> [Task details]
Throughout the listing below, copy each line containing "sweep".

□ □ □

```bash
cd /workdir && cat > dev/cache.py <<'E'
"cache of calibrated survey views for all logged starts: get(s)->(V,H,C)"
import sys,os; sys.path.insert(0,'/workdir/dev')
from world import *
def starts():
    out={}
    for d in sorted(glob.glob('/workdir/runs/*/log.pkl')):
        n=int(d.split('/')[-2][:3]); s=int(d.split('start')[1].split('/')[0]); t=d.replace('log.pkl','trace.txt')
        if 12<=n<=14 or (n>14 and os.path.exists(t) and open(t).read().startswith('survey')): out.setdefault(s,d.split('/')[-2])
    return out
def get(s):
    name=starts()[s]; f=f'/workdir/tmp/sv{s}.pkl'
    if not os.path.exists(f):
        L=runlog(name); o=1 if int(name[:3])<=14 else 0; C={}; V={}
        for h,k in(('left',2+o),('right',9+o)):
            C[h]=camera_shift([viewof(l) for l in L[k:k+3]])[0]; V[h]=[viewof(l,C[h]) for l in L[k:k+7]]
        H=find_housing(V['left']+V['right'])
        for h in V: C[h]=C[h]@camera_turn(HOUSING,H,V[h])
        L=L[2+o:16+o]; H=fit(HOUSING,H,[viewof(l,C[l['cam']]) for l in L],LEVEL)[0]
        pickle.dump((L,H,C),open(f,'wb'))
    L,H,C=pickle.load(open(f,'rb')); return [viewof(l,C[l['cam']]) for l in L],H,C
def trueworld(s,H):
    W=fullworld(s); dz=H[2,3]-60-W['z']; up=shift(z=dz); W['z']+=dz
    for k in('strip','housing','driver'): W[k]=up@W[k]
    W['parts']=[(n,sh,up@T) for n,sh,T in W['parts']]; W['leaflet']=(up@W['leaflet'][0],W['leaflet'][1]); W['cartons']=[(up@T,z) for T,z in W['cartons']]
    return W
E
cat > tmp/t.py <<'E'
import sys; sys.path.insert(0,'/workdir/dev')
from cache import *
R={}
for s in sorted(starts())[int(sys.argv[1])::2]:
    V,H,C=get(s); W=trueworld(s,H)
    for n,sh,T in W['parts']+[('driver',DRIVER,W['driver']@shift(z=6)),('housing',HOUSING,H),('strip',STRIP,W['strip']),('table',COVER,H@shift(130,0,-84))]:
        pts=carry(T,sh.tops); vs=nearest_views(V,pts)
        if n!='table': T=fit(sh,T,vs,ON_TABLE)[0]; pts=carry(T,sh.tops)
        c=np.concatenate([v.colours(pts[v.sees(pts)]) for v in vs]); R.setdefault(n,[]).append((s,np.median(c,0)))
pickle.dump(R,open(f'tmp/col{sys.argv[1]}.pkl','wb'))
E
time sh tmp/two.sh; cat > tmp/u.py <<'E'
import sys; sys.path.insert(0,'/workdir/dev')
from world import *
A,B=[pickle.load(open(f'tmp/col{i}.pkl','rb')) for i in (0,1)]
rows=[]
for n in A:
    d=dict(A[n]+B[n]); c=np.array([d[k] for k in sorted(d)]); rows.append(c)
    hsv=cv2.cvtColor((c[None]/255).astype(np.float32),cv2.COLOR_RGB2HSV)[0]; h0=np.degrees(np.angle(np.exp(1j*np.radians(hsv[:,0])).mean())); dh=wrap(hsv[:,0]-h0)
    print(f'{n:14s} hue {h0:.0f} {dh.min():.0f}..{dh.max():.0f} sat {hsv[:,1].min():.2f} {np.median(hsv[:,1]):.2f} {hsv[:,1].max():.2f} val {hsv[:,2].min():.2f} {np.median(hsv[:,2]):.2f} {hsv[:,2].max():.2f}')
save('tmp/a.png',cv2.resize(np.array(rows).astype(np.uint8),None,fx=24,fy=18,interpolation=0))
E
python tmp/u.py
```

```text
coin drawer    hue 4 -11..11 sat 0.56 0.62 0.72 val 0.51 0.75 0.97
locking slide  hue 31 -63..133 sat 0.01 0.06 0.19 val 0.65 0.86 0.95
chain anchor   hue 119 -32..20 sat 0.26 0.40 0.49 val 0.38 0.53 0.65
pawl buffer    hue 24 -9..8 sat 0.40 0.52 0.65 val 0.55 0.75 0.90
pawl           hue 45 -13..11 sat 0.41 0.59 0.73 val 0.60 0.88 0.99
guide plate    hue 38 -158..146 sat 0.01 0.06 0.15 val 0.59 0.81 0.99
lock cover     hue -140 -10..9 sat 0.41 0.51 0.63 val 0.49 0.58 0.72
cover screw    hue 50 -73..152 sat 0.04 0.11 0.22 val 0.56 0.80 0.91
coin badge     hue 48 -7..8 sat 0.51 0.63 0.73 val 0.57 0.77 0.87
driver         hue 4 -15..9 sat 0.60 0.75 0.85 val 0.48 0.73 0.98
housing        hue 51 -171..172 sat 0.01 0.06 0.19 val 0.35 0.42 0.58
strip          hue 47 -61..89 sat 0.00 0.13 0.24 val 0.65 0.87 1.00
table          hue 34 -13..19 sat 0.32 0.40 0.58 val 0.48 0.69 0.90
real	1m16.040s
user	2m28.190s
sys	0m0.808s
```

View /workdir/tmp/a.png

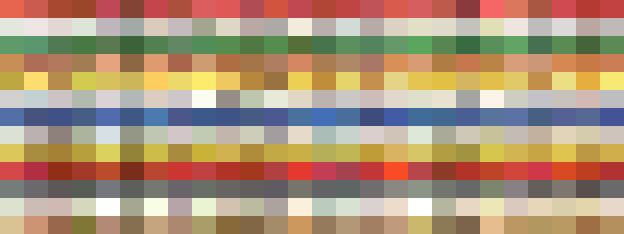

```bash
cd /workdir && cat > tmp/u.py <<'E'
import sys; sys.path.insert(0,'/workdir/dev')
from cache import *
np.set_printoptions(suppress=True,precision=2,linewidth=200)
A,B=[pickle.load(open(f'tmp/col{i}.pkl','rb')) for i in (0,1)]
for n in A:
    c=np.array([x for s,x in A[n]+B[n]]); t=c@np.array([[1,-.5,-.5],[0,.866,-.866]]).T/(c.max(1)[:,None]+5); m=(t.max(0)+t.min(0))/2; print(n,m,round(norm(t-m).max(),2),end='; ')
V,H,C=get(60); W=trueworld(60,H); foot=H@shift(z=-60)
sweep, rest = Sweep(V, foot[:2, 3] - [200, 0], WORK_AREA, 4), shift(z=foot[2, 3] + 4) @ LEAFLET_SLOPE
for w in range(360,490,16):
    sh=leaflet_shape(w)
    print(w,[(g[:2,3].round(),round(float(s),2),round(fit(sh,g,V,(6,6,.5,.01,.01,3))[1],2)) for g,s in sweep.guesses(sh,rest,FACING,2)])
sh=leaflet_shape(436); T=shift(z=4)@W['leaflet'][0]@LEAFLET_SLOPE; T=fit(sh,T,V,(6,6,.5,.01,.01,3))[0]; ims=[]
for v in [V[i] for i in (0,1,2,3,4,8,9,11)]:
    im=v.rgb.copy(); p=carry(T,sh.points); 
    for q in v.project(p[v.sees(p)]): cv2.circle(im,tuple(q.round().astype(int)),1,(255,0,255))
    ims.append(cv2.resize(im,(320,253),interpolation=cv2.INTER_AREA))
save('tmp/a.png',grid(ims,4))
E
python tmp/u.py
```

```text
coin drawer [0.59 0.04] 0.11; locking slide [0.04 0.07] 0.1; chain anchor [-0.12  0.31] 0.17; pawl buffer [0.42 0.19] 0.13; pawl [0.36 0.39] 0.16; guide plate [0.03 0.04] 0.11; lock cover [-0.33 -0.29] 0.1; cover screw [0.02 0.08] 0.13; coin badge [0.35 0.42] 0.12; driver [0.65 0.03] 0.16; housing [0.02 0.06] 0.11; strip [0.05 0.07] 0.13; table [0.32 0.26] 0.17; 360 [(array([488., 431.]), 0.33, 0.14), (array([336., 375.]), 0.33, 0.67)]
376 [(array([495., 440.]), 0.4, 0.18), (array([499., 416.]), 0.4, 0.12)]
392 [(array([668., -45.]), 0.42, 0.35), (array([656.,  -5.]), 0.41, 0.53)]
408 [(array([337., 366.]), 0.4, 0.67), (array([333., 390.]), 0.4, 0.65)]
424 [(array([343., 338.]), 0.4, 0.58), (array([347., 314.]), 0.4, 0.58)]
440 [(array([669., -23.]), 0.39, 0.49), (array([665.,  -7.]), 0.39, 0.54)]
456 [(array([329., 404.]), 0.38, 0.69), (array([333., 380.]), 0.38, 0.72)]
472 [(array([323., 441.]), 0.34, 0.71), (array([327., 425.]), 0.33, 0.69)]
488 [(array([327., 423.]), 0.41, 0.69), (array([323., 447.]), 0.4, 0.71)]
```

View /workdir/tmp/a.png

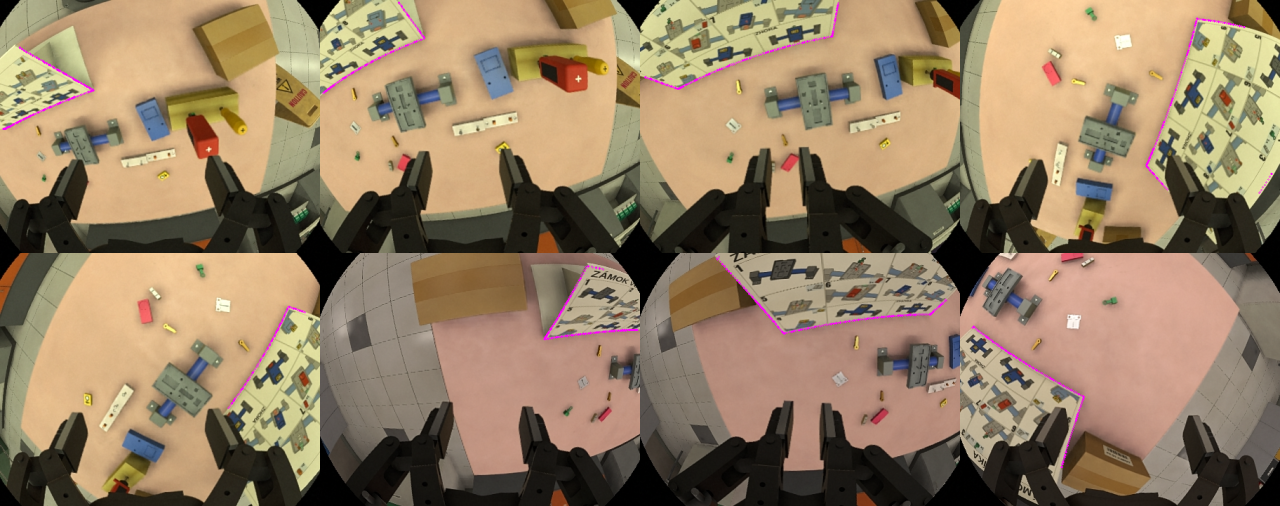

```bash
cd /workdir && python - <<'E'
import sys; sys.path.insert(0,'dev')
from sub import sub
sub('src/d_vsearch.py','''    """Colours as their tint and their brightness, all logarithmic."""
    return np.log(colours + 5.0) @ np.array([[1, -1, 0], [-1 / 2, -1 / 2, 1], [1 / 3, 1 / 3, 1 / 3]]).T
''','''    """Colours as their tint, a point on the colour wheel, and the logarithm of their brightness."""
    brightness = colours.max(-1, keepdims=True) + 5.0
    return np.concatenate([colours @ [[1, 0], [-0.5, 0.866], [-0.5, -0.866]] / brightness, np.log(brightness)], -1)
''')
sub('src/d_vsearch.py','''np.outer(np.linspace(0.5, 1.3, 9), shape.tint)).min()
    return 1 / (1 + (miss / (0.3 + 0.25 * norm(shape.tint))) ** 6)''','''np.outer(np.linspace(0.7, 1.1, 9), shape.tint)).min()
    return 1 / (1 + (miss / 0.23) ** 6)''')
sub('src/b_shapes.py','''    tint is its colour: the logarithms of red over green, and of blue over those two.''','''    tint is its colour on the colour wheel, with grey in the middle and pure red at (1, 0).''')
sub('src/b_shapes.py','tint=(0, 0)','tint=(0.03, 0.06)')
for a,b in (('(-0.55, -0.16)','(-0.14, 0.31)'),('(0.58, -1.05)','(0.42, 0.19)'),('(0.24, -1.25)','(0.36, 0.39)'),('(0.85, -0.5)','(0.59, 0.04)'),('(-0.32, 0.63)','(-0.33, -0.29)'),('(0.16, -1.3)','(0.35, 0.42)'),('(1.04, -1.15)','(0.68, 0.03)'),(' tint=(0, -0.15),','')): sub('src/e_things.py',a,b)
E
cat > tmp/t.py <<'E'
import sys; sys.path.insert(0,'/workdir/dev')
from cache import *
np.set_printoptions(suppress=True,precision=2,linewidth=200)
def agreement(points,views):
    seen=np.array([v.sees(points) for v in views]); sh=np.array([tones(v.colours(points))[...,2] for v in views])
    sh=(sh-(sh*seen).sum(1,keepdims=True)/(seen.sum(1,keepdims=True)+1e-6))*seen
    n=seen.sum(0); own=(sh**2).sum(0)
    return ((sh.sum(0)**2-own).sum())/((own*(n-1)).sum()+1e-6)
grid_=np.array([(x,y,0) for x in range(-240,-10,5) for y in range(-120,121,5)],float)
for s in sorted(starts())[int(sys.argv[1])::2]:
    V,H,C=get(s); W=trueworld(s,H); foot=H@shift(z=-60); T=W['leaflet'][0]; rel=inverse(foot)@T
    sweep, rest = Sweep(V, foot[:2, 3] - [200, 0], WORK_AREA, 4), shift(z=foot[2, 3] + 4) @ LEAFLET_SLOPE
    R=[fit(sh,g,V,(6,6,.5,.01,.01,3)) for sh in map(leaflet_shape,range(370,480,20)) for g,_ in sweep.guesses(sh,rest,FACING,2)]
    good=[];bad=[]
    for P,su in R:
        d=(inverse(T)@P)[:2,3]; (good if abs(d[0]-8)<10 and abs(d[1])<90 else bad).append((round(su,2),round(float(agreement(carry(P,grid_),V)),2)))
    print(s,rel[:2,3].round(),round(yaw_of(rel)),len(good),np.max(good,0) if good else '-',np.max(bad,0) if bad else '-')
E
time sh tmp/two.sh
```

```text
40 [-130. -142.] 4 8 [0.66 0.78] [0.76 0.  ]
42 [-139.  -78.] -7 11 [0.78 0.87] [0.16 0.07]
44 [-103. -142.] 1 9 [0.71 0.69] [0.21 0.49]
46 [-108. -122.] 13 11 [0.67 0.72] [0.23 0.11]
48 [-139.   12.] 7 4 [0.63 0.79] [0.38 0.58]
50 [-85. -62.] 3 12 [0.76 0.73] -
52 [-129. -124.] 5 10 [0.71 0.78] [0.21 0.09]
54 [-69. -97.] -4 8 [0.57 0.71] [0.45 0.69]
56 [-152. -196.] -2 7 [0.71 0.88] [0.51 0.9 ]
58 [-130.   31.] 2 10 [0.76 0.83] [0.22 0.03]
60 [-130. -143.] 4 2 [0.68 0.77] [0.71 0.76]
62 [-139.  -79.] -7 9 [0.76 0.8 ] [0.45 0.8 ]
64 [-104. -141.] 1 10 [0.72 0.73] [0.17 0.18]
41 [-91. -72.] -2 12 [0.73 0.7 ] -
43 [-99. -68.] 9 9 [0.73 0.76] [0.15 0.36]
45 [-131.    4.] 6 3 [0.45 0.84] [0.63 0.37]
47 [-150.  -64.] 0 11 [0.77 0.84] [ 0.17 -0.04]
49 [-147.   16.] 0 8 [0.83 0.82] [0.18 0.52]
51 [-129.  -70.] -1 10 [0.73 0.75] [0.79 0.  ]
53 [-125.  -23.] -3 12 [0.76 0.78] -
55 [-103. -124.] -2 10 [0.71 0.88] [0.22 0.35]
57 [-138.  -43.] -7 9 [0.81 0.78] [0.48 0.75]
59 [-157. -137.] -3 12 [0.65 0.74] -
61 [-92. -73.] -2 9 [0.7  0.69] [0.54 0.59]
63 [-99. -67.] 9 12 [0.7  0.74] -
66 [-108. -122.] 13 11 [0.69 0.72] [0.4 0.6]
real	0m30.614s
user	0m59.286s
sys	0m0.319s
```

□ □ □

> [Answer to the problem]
sweep, rest = Sweep(V, foot[:2, 3] - [200, 0], WORK_AREA, 4), shift(z=foot[2, 3] + 4) @ LEAFLET_SLOPE
    print(w,[(g[:2,3].round(),round(float(s),2),round(fit(sh,g,V,(6,6,.5,.01,.01,3))[1],2)) for g,s in sweep.guesses(sh,rest,FACING,2)])
    sweep, rest = Sweep(V, foot[:2, 3] - [200, 0], WORK_AREA, 4), shift(z=foot[2, 3] + 4) @ LEAFLET_SLOPE
    R=[fit(sh,g,V,(6,6,.5,.01,.01,3)) for sh in map(leaflet_shape,range(370,480,20)) for g,_ in sweep.guesses(sh,rest,FACING,2)]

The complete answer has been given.